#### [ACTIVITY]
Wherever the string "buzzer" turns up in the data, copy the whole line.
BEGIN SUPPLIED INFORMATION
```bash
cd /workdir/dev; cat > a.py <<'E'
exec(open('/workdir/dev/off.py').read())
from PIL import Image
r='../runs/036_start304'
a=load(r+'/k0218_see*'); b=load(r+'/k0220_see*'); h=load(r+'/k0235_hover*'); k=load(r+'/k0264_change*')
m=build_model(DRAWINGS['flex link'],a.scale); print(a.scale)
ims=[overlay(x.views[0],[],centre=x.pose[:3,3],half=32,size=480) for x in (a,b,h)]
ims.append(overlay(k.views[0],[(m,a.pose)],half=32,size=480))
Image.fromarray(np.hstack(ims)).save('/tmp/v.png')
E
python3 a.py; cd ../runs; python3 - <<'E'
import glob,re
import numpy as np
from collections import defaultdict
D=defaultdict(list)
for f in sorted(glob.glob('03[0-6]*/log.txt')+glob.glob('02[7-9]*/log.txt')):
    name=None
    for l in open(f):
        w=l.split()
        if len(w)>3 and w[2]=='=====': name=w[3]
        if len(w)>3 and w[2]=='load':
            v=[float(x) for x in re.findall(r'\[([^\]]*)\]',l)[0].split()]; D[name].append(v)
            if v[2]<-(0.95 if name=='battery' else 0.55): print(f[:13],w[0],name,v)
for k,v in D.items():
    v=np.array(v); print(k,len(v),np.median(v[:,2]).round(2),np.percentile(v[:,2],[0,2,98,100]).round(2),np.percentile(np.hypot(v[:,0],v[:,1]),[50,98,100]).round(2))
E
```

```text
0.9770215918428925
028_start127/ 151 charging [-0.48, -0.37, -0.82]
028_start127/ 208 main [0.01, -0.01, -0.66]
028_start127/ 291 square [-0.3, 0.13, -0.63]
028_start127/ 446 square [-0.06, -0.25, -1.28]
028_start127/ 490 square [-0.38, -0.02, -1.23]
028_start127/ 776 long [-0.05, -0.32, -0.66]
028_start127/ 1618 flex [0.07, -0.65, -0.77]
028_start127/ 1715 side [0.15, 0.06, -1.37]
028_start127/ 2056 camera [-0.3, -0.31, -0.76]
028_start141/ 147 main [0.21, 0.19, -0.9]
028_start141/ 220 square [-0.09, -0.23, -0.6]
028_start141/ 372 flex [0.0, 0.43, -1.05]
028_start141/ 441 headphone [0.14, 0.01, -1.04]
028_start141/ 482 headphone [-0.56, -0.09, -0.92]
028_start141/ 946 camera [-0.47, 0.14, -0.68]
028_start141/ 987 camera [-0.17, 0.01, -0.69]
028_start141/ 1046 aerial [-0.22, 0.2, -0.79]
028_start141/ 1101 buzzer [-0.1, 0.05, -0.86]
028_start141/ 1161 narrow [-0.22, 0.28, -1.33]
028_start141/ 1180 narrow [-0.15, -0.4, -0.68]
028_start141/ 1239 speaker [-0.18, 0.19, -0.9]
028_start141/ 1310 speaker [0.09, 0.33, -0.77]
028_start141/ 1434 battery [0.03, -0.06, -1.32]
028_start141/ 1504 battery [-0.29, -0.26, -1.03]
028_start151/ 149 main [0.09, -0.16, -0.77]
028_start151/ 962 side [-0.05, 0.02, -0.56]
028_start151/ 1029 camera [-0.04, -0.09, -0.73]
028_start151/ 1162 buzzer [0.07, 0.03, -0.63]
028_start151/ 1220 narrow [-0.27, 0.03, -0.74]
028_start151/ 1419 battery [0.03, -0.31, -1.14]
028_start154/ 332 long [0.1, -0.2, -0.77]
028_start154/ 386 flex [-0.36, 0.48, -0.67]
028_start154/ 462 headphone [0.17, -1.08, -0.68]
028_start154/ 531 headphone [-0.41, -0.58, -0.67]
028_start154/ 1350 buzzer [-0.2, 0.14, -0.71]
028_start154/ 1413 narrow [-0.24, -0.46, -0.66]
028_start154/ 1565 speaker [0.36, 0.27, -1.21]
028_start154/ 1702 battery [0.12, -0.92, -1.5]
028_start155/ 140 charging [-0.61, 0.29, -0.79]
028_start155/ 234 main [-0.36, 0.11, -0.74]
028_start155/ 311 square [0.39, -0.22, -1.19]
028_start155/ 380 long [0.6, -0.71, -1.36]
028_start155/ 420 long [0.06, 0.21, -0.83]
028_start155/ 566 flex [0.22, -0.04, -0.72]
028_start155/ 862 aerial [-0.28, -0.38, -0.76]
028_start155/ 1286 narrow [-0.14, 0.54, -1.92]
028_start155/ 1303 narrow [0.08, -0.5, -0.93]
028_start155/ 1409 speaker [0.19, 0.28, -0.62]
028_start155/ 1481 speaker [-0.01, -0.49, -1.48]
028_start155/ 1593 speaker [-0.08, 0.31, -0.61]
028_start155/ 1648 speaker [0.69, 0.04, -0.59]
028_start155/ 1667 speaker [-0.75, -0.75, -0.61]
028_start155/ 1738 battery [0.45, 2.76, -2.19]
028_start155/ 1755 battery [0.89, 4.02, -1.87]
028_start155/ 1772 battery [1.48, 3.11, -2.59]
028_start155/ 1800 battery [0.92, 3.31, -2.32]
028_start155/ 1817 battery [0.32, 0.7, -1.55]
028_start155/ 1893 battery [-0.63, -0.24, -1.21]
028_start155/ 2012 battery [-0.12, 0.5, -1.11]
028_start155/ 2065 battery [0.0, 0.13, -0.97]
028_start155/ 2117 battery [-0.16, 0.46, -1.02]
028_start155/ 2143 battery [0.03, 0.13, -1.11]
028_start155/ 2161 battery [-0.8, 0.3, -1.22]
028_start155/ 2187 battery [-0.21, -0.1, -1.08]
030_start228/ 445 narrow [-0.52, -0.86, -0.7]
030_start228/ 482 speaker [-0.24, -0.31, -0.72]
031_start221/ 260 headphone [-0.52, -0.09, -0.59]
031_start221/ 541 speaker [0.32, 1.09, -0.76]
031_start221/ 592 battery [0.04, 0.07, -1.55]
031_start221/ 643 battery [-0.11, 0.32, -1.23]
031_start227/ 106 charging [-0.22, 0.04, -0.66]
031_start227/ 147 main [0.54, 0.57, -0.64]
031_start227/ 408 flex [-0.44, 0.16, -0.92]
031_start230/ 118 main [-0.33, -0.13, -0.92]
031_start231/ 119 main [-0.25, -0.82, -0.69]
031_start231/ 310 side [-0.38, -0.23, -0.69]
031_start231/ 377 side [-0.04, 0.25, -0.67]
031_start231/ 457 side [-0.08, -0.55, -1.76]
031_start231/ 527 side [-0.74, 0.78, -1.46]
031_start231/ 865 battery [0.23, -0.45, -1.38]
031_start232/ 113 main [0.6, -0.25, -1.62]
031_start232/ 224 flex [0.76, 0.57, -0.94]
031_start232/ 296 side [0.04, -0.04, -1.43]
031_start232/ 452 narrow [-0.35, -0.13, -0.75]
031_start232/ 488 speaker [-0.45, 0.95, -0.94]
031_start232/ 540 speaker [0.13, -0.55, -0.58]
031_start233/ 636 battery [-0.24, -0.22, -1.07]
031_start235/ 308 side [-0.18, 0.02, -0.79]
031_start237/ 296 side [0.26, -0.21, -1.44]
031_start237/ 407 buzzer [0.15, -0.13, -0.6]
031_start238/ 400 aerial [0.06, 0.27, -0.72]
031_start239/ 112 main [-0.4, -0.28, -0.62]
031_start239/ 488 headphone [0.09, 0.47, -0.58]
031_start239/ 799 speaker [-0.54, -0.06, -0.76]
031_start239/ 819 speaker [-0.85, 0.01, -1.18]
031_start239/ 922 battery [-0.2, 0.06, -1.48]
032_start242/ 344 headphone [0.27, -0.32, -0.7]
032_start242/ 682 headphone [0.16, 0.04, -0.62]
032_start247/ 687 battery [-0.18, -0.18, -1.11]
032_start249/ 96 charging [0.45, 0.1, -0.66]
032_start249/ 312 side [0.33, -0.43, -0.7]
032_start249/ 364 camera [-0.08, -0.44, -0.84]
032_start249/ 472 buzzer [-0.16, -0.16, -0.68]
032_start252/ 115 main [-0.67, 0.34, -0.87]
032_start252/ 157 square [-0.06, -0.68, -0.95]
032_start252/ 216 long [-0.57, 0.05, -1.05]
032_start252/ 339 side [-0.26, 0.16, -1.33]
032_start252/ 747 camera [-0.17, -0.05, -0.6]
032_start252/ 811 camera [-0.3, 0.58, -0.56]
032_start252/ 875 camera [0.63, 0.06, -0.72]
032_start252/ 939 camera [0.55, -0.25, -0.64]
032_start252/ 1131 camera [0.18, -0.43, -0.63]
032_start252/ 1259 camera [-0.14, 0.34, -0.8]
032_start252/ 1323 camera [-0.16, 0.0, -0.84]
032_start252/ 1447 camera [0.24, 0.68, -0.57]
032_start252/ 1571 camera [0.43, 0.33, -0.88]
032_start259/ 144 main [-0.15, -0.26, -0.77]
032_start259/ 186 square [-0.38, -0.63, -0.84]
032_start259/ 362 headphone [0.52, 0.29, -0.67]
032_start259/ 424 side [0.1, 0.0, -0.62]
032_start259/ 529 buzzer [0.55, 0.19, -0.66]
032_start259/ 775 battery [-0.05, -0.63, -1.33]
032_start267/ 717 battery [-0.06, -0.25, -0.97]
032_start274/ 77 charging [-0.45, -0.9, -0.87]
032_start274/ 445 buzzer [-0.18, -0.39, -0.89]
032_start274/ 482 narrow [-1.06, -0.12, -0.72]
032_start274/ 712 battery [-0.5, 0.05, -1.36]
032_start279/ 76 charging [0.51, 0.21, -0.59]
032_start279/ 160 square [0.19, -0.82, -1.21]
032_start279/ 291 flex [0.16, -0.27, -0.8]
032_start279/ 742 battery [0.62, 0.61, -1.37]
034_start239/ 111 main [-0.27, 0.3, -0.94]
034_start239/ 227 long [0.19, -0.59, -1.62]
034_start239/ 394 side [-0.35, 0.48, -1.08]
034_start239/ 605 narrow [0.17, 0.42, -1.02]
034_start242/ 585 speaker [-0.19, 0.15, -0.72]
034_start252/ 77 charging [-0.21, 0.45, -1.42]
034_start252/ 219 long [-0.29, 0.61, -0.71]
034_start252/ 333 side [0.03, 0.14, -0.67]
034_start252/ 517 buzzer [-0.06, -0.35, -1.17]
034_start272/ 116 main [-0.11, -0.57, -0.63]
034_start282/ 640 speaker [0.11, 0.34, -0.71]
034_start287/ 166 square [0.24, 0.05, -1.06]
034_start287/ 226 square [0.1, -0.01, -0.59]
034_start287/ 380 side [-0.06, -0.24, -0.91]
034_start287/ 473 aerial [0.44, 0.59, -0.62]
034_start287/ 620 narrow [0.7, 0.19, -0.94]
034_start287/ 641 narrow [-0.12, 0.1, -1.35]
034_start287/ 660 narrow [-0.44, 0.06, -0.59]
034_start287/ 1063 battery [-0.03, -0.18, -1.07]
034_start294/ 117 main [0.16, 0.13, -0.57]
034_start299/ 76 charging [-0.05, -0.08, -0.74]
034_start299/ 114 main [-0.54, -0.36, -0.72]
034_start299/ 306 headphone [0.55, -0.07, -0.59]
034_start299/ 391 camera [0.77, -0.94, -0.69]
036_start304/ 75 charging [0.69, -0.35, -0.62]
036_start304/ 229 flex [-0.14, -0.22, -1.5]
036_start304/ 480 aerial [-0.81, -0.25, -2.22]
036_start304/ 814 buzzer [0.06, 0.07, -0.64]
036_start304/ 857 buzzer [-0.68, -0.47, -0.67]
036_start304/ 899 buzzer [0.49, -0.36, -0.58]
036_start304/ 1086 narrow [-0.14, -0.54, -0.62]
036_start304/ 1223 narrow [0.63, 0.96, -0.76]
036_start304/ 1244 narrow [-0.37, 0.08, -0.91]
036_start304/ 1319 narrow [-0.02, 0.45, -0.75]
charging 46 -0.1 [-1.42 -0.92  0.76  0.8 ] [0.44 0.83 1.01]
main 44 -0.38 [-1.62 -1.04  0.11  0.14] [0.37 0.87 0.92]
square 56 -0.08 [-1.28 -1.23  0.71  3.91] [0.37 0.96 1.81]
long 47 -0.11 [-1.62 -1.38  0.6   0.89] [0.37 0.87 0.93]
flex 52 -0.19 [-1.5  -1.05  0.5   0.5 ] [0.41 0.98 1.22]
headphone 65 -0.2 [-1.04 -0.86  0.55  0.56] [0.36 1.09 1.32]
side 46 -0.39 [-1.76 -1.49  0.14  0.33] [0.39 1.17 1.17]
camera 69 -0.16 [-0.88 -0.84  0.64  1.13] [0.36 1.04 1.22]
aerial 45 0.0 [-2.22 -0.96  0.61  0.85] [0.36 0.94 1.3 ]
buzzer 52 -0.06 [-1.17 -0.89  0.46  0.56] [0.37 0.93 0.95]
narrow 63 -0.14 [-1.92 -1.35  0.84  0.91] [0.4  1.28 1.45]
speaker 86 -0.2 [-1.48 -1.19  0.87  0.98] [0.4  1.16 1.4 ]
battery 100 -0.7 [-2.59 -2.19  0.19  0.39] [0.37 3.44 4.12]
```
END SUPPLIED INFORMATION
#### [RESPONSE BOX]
028_start141/ 1101 buzzer [-0.1, 0.05, -0.86]
028_start151/ 1162 buzzer [0.07, 0.03, -0.63]
028_start154/ 1350 buzzer [-0.2, 0.14, -0.71]
031_start237/ 407 buzzer [0.15, -0.13, -0.6]
032_start249/ 472 buzzer [-0.16, -0.16, -0.68]
032_start259/ 529 buzzer [0.55, 0.19, -0.66]
032_start274/ 445 buzzer [-0.18, -0.39, -0.89]
034_start252/ 517 buzzer [-0.06, -0.35, -1.17]
036_start304/ 814 buzzer [0.06, 0.07, -0.64]
036_start304/ 857 buzzer [-0.68, -0.47, -0.67]
036_start304/ 899 buzzer [0.49, -0.36, -0.58]
buzzer 52 -0.06 [-1.17 -0.89  0.46  0.56] [0.37 0.93 0.95]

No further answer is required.